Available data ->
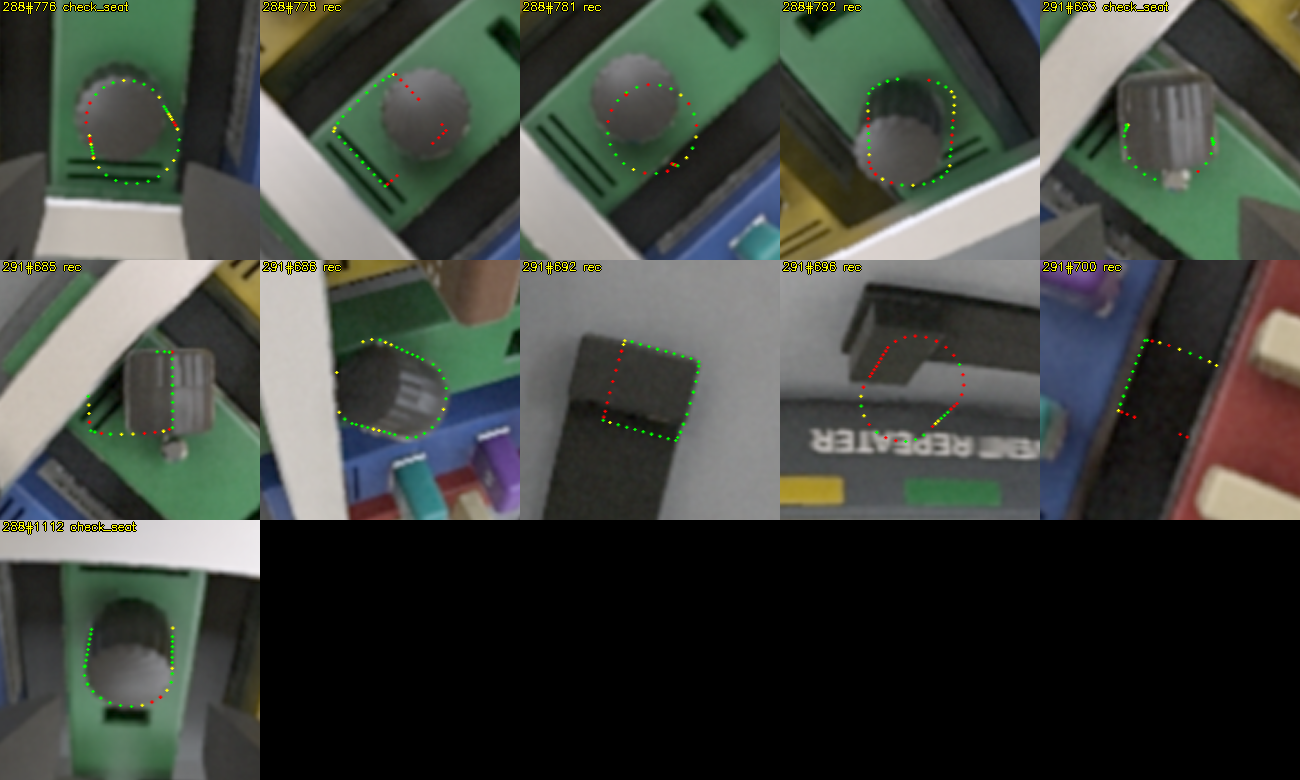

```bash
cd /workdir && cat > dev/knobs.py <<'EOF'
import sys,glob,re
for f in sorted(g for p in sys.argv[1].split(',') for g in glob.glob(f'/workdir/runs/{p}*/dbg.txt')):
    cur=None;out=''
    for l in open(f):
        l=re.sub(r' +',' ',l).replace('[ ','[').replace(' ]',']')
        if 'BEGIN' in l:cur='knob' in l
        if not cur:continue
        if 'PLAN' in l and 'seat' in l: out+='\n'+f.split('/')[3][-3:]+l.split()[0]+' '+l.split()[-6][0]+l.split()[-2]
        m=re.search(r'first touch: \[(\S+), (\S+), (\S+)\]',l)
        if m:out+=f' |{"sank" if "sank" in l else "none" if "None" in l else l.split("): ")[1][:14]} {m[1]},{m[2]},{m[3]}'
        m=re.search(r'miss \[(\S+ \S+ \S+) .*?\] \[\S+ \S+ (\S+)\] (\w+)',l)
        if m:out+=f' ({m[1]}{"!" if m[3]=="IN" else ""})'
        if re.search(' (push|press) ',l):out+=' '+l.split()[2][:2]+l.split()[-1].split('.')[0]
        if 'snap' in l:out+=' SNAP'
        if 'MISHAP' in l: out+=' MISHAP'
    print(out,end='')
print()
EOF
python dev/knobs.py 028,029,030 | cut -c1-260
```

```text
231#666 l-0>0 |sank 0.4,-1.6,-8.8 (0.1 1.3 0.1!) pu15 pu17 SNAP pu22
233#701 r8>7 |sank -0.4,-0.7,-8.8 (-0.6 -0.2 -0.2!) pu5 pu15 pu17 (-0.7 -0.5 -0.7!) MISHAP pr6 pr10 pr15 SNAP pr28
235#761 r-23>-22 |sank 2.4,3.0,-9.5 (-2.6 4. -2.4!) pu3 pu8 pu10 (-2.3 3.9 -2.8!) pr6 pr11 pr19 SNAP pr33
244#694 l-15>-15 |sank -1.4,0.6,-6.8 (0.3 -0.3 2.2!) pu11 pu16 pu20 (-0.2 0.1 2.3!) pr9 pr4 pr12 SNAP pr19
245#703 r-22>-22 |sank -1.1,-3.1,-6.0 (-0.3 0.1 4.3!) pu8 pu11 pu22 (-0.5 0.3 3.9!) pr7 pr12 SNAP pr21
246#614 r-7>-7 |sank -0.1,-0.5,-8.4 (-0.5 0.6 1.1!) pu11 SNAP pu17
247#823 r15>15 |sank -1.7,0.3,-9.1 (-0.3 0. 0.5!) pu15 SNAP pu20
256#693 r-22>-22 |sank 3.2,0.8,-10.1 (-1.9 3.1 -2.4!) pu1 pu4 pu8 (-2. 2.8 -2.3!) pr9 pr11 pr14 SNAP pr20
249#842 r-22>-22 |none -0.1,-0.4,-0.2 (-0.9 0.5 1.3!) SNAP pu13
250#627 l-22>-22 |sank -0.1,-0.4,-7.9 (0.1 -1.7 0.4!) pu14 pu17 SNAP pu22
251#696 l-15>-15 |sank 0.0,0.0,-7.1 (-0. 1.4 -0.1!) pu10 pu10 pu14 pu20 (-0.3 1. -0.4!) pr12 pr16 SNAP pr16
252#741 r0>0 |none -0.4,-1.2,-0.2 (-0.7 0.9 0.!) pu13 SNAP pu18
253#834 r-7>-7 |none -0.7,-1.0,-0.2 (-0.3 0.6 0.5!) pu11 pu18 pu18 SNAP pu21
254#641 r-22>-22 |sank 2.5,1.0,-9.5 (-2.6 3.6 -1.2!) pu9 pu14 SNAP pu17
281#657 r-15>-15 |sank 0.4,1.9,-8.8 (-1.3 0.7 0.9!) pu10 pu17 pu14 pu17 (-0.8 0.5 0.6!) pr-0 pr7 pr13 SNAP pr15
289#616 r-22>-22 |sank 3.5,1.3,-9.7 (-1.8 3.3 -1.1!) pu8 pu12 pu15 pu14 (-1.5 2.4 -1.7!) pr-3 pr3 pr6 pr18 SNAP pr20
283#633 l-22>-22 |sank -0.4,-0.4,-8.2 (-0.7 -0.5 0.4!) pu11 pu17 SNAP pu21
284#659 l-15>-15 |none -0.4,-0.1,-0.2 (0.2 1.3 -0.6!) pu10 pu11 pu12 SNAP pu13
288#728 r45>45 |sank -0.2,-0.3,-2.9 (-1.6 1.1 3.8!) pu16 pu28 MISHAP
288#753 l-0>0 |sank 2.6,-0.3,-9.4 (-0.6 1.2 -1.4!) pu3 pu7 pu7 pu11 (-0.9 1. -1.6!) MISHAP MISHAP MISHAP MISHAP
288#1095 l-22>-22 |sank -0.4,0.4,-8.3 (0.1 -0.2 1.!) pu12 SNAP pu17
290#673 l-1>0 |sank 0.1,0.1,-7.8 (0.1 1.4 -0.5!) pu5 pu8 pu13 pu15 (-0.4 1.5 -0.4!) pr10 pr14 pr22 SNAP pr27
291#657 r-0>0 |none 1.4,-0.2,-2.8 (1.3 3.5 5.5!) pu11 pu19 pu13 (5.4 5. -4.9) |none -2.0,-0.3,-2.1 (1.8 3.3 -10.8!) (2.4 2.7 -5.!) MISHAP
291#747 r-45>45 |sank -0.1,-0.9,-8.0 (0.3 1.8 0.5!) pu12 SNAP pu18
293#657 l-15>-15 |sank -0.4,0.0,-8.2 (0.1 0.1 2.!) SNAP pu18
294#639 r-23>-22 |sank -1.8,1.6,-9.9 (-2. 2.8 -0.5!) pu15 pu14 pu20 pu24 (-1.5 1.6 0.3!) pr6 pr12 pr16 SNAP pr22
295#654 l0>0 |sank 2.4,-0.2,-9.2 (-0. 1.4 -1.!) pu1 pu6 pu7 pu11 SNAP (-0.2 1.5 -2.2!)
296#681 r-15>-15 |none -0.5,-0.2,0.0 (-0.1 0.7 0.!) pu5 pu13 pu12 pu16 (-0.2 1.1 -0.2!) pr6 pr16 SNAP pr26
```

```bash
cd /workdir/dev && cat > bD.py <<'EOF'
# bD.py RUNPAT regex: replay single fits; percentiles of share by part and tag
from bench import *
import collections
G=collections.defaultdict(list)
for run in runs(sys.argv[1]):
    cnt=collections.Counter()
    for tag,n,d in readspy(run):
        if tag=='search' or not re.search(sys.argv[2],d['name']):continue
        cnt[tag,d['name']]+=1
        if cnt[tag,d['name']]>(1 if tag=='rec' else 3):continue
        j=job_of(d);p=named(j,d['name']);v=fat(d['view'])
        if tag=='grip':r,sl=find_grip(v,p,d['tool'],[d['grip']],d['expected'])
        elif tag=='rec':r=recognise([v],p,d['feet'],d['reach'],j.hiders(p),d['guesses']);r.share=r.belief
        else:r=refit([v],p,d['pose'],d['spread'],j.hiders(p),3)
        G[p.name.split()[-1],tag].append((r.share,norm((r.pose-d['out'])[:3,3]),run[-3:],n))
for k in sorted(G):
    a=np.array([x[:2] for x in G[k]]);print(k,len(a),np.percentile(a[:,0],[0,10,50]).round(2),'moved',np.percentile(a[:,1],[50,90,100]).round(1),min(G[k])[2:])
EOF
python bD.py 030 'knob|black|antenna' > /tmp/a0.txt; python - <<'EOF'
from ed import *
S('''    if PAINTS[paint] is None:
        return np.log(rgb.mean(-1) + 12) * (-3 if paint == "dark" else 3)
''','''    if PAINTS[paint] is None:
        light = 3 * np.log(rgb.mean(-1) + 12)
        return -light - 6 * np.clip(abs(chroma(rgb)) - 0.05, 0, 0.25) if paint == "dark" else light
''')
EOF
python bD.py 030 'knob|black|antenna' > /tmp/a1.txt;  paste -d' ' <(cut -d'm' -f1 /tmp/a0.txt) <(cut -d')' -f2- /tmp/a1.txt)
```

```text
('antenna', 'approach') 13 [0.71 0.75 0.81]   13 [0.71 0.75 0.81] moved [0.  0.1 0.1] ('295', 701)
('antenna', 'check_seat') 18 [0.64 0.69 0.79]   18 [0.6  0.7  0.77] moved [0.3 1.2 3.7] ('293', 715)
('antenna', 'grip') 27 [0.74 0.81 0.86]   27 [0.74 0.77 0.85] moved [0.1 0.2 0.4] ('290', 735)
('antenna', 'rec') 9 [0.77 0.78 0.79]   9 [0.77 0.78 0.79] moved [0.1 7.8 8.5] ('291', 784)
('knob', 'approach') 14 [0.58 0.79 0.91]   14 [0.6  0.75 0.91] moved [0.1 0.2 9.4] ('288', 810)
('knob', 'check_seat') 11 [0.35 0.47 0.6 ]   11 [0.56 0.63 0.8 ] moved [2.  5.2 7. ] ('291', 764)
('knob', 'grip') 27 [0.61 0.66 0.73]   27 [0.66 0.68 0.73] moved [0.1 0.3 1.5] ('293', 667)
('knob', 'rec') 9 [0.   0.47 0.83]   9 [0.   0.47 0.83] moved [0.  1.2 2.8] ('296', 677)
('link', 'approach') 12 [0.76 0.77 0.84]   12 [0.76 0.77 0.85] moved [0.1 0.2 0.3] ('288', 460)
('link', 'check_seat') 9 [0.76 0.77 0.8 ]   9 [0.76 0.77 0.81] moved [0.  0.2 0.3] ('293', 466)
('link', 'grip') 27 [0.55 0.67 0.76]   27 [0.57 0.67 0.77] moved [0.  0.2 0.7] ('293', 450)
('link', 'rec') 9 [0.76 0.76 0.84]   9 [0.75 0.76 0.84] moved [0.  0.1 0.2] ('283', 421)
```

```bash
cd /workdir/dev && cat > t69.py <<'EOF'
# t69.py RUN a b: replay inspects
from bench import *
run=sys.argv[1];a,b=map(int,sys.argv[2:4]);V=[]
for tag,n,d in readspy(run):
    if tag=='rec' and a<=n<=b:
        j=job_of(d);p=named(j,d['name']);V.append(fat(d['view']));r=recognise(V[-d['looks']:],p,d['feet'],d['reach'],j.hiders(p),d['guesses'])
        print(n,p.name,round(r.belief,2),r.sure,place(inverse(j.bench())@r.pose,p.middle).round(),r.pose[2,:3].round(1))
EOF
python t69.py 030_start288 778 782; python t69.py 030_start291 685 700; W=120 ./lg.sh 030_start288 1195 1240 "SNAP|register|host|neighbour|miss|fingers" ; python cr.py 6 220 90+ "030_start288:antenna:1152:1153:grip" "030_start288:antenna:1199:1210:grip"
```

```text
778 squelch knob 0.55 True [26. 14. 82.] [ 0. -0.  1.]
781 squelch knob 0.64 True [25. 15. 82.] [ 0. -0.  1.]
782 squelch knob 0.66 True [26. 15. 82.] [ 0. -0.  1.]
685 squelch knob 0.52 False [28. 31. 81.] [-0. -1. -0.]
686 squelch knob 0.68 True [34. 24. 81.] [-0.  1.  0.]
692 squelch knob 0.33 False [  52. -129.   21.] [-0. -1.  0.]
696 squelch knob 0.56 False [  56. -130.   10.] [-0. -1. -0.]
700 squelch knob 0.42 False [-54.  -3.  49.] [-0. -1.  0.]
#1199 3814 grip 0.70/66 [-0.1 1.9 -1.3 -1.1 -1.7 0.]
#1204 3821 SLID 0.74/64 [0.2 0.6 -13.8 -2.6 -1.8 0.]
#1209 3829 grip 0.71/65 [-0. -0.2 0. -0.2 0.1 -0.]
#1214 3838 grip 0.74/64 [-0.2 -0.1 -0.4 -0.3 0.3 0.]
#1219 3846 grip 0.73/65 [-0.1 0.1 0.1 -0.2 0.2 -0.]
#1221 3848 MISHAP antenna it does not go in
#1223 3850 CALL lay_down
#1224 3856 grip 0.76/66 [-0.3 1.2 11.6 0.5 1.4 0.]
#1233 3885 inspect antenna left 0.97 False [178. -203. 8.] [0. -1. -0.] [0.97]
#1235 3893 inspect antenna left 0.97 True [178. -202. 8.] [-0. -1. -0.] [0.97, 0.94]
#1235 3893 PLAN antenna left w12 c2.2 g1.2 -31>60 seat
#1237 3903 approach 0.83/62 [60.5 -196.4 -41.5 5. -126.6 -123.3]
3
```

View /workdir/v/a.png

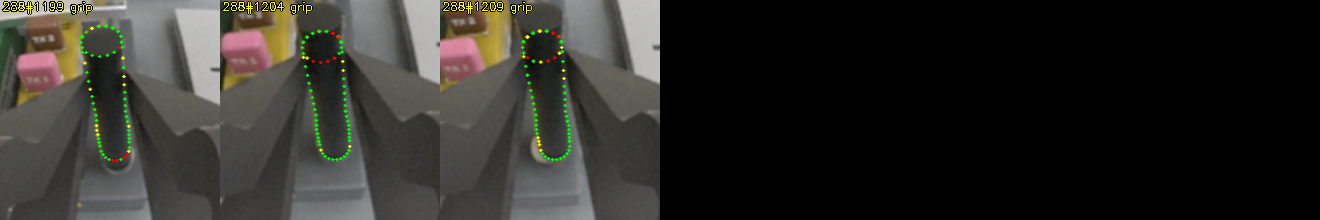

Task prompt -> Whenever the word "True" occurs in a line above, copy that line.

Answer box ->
778 squelch knob 0.55 True [26. 14. 82.] [ 0. -0.  1.]
781 squelch knob 0.64 True [25. 15. 82.] [ 0. -0.  1.]
782 squelch knob 0.66 True [26. 15. 82.] [ 0. -0.  1.]
686 squelch knob 0.68 True [34. 24. 81.] [-0.  1.  0.]
#1235 3893 inspect antenna left 0.97 True [178. -202. 8.] [-0. -1. -0.] [0.97, 0.94]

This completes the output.